为了对抗噬菌体感染，III型CRISPR-Cas系统利用环状寡腺苷酸（cAn）信号来激活各种辅助效应器，包括CRISPR相关的Lon-SAVED蛋白酶CalpL，它与抗σ因子CalpT和类ECFσ因子CalpS一起构成了一个三方效应器系统。在这里，我们报告了 Cloacimonas acidaminovorans 杆菌 CalpL-CalpT-CalpS 的特征。我们证明，cA4 的结合会触发 CalpL 长丝的形成，并激活它裂解 CalpT-CalpS 二聚体中的 CalpT。这种裂解暴露了 CalpT 的 C-半导，使其成为细胞蛋白酶进一步降解的目标。
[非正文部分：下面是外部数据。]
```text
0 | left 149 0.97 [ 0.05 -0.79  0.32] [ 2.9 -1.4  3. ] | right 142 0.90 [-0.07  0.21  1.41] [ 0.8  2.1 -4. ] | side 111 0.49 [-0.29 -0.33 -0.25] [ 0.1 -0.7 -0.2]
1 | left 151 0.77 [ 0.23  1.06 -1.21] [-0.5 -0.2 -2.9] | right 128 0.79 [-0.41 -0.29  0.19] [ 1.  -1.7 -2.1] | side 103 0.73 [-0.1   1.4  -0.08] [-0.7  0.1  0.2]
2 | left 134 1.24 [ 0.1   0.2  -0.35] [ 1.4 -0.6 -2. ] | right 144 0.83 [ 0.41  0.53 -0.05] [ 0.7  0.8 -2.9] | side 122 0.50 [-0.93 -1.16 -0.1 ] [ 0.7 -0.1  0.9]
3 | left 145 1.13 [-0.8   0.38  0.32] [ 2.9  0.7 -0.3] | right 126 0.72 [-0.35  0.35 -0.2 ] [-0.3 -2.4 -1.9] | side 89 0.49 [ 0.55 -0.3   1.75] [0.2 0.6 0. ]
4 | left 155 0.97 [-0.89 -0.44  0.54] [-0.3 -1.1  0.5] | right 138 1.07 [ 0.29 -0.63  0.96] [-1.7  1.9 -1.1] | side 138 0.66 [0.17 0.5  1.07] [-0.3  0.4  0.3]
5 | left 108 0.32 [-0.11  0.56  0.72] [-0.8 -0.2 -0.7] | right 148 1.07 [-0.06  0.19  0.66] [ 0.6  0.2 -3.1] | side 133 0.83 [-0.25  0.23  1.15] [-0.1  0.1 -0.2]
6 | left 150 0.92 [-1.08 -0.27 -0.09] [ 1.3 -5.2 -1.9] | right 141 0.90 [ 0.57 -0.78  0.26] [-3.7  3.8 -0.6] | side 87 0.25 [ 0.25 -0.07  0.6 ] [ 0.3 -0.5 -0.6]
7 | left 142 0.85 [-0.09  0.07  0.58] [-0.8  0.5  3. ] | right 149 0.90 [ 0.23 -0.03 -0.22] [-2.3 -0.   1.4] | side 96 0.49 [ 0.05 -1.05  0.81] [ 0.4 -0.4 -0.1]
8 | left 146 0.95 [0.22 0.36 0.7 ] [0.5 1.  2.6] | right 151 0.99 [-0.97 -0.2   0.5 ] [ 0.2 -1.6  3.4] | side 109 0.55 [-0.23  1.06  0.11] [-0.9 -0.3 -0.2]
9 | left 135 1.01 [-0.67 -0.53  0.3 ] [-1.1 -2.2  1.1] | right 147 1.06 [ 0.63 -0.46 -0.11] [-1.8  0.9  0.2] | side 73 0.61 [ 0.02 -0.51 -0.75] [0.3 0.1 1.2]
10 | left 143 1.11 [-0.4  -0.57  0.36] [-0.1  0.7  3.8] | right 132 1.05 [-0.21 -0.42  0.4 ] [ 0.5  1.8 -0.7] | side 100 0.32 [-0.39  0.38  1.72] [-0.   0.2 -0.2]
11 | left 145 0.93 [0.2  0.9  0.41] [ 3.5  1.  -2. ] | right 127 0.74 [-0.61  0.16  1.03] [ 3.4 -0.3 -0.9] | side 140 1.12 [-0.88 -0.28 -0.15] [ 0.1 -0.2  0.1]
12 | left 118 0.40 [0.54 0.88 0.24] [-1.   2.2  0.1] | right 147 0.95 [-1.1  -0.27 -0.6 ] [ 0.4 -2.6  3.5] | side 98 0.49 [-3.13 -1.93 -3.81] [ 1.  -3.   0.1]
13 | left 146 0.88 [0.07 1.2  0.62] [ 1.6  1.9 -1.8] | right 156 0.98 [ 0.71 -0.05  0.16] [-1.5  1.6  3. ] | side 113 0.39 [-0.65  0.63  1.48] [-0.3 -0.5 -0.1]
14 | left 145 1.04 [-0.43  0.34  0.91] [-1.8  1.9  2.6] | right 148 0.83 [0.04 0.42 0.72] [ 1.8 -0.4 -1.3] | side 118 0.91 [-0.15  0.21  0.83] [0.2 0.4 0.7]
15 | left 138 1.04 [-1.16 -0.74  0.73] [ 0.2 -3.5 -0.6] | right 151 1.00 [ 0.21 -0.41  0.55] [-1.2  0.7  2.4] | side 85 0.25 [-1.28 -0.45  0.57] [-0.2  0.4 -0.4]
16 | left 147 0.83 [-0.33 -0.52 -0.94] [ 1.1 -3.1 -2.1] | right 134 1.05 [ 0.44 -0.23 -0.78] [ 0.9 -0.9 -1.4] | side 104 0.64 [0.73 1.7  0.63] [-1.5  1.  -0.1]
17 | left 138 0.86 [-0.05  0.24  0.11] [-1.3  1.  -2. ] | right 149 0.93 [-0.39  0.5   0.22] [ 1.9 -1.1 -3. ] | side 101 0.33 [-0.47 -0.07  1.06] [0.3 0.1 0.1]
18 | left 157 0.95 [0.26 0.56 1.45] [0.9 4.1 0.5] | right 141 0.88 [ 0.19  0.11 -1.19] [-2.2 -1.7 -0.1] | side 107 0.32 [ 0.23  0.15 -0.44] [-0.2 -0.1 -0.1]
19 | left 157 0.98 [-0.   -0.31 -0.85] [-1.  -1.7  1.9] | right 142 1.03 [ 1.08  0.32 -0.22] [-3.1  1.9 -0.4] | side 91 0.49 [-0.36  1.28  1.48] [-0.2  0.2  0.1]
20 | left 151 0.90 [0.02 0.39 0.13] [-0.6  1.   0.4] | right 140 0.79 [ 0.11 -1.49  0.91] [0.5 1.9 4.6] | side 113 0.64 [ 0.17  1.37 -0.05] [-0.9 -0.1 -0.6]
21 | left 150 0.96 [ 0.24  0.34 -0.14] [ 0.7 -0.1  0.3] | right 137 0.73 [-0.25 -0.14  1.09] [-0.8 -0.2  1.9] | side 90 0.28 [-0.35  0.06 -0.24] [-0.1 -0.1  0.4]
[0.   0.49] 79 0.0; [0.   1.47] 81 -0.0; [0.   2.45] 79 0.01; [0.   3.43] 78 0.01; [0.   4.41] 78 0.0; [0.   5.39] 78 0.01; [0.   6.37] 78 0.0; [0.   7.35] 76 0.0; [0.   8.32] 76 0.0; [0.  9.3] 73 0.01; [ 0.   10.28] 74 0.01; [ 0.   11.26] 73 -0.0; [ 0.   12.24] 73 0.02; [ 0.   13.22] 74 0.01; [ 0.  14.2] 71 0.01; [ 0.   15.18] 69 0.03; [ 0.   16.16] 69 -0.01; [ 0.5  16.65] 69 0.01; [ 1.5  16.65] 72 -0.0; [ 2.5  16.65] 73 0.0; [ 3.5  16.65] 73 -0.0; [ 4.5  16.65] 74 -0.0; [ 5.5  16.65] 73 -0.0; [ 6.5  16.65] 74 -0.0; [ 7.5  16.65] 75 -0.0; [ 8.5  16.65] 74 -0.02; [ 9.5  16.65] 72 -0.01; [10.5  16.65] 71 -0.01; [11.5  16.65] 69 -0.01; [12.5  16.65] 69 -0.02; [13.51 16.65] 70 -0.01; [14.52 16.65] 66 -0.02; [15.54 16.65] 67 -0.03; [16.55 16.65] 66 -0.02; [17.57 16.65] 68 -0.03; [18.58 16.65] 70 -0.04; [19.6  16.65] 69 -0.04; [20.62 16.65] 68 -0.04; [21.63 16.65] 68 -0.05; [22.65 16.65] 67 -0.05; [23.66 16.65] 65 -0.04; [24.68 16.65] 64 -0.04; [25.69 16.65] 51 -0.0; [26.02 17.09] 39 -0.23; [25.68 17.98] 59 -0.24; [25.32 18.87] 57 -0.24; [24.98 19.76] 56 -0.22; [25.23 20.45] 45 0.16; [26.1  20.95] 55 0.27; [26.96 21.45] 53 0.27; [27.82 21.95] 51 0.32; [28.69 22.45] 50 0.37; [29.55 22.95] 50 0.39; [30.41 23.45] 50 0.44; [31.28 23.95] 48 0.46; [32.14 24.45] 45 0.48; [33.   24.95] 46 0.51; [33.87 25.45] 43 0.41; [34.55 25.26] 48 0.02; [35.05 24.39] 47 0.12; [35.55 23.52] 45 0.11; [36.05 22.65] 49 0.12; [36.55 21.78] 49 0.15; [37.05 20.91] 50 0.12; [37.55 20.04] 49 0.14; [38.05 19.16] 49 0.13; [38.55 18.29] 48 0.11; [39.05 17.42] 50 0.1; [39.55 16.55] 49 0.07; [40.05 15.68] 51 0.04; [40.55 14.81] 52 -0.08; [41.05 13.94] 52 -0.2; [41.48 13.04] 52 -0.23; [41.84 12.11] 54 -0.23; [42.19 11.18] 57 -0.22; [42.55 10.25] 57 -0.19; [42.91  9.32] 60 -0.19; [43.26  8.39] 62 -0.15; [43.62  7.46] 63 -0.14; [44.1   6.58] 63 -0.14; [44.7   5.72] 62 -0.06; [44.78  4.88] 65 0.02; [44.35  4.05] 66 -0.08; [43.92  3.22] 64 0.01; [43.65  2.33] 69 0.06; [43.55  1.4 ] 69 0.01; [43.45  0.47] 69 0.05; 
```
因此，CalpS 被释放出来与 RNA 聚合酶结合，导致大肠杆菌生长停滞。此外，CalpL-CalpT-CalpS 系统还受 CalpL 的 SAVED 结构域调控，SAVED 结构域是一种环状核酸酶，能以三步顺序机制裂解 cA4。这些发现为III型CRISPR-Cas免疫中信号级联的激活、蛋白水解事件和调控提供了关键的机制细节。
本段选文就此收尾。